This collection of essays is about people. My people. In the midst of a pandemic, I am even more aware of the importance of my people— and time. There are friends I consider family who live in Europe and I have no idea when I will be allowed to see them again. There is family in the south and I long for their company. There is a biological relation who I will never see again. There are mentors who literally changed my life, and students whose impact never left. There are New Yorkers and Floridians, and there is immeasurable loss. What you get to take with you when you leave this earth is the following: what you did, how you lived, who you loved, who loved you. All the people that made you — for better or worse — who you are. People matter. To me. People matter, and time: the finite time you have with your people, and the finite time they have with you.

Author: Lisa del Rosso
Paperback : 278 pages

ISBN-10 : 1947175459
ISBN-13 : 978-1947175457

About the Author

Lisa del Rosso originally trained as a classical singer and completed a post-graduate program at LAMDA (London Academy of Music and Dramatic Art), living and performing in London before moving to New York City. Her plays “Clare’s Room,” and “Samaritan,” have been performed off-Broadway and had public readings, while “St. John,” her third play, was a semi-finalist for the 2011 Eugene O’Neill National Playwrights Conference. Her writing has appeared in The New York Times, Barking Sycamores Neurodivergent Literature, Razor’s Edge Literary Magazine, Sowing Creek Press, The Literary Traveler, Serving House Journal, VietnamWarPoetry, Young Minds Magazine (London/UK), Time Out New York, The Huffington Post, The Chillfiltr Review, The Neue Rundschau (Germany), Jetlag Café (Germany), and One Magazine (London/UK), for whom she writes theater reviews. Her first book, a hybrid memoir, Confessions of an Accidental Professor, was published in 2018, and she had the pleasure of being interviewed about the book by Brian Lehrer on his WNYC radio program. She is the recipient of a 2018 NYU College of Arts & Sciences Teaching Award, where she currently teaches writing. In 2019, she was awarded a New York Writers Workshop scholarship to Sardinia.
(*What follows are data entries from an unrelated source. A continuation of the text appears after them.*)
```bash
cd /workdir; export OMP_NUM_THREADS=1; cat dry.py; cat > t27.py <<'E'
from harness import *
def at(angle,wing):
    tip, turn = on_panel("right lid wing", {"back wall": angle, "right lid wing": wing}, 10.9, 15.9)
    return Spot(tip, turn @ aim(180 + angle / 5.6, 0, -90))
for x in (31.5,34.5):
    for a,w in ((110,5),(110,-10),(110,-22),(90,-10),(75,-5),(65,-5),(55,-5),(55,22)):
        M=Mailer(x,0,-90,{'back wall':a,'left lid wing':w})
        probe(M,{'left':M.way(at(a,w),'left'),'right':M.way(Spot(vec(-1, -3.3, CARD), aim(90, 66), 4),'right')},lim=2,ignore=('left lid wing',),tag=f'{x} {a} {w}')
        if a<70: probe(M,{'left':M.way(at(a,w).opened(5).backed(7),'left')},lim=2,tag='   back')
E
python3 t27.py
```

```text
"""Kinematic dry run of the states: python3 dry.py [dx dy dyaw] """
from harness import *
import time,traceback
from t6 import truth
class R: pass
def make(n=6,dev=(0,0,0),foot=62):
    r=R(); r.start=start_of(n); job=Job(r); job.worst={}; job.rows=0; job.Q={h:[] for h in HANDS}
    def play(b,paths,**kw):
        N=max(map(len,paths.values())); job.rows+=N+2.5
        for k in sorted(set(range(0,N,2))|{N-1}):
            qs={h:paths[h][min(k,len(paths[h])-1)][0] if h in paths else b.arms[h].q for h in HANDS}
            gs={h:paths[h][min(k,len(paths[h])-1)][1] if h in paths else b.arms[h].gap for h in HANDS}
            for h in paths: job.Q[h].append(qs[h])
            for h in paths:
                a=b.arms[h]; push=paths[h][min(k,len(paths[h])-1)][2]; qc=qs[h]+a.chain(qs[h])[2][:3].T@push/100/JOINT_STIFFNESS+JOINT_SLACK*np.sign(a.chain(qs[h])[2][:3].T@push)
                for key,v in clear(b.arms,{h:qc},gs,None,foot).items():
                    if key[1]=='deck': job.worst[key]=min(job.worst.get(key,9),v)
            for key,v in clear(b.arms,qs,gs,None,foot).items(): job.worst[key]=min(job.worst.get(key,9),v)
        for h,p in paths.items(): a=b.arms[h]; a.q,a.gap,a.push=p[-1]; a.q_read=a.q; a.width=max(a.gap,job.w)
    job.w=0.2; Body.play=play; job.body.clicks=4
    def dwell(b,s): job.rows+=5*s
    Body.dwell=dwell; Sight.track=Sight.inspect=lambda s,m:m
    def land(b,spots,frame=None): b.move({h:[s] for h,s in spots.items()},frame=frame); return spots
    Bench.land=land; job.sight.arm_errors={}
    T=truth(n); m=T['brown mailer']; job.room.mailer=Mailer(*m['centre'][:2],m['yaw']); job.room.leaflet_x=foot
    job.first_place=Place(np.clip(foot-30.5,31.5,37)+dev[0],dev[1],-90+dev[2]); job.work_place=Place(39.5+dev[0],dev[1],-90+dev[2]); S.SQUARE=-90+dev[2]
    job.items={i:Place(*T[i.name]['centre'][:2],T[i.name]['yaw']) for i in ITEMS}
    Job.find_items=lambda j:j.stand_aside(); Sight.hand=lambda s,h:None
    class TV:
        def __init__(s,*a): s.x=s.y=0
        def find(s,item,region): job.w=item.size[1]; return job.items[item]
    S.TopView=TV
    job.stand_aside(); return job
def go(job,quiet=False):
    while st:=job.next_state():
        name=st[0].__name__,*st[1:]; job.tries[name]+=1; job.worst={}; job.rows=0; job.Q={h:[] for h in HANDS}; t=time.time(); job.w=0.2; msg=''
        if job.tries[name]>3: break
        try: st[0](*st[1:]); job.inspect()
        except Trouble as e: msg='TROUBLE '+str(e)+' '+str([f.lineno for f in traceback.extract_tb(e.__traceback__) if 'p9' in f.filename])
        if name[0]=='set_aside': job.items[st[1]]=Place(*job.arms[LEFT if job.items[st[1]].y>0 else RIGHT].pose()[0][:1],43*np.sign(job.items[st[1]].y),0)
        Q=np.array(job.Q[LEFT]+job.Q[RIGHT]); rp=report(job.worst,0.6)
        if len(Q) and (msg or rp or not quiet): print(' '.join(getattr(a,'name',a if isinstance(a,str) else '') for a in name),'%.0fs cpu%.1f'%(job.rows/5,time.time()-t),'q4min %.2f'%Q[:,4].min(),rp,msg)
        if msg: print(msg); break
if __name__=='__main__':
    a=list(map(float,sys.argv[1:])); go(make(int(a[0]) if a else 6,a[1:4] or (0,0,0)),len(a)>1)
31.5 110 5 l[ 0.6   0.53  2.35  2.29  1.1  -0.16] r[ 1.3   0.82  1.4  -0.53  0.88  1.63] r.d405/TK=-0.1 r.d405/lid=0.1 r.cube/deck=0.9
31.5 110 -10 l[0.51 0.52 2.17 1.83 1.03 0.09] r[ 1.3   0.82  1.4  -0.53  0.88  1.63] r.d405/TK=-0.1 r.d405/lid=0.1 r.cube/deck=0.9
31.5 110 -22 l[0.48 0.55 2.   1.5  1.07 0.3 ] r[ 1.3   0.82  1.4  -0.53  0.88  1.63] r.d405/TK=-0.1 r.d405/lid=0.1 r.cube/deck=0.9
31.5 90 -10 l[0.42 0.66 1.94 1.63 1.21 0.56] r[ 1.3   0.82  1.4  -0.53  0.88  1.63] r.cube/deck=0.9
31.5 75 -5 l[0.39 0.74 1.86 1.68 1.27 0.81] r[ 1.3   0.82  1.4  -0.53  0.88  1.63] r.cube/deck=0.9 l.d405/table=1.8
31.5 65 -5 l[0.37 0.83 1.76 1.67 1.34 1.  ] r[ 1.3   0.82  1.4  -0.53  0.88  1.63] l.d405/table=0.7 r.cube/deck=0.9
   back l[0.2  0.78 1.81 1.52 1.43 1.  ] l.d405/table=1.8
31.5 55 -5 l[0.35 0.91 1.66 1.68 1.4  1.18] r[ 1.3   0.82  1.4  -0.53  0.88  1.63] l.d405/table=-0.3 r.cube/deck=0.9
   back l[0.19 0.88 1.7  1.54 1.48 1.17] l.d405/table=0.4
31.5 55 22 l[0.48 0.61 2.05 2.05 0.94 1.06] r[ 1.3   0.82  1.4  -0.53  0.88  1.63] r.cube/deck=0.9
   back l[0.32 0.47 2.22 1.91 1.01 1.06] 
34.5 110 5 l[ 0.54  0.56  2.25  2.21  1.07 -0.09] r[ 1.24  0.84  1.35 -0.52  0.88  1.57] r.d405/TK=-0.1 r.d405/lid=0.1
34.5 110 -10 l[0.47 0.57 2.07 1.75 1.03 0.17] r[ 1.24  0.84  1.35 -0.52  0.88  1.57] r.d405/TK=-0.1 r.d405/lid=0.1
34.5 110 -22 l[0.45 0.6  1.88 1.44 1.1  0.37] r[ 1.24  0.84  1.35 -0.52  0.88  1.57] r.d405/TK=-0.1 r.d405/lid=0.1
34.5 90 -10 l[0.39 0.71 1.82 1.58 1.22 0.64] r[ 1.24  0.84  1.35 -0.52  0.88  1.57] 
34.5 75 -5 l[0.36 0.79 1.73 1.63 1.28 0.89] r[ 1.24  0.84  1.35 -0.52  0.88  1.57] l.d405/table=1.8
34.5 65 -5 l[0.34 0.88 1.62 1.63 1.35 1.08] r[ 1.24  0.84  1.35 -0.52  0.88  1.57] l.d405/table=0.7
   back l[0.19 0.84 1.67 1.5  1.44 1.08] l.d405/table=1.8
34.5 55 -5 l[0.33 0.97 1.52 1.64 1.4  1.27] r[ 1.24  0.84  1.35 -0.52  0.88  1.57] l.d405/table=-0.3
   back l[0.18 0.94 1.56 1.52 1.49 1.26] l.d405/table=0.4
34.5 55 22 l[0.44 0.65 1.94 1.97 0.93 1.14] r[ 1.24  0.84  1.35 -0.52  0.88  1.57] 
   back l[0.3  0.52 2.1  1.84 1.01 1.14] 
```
del Rosso navigates the sense of the split between our veneer of wholeness and completion that people see compared to the internal sense of fragmentedness that we so often feel.

—William Christopher Brown, Ph.D., Professor of English and Technical Writing, Dept. Co-Chair of English and Language Arts, Midland College.

At the turn of the first millennium in Heian Period Japan, Sei Shōnagon wrote The Pillow Book, a hybrid collection of musings, lists, anecdotes, poems and descriptions, connected only by the authentic and lyric dailyness of their observations; Lisa del Rosso’s You Are All a Part of Me, is a pillow book for the next millennium. Consisting of dramatic interludes, emails, found text, fair itineraries, travelogues, and canny essays, this book is connected by the absurd tragedy of quotidian city life. The author’s voice is at turns wry, romantic, urbane, grieving, and very much shaped by the modern sensibility of someone who has had to live with an ex- to save money on rent and persevere to make art. Her list of difficult men include a father, Jimmie the Jeweler, and King Lear; and through her keen eyes, we see a Confederate cemetery in Fredericksburg, Virginia, Edward Albee auditioning actresses for “Who’s Afraid of Virginia Woolf” and Nora Ephron being conjured in the sleeveless sheath of a gray dress. Evoking those larger lights, Lisa del Rosso casts her own beam over the peaks and valleys of her past, illuminating vivid moments of awe and agony that resonate with remembrance.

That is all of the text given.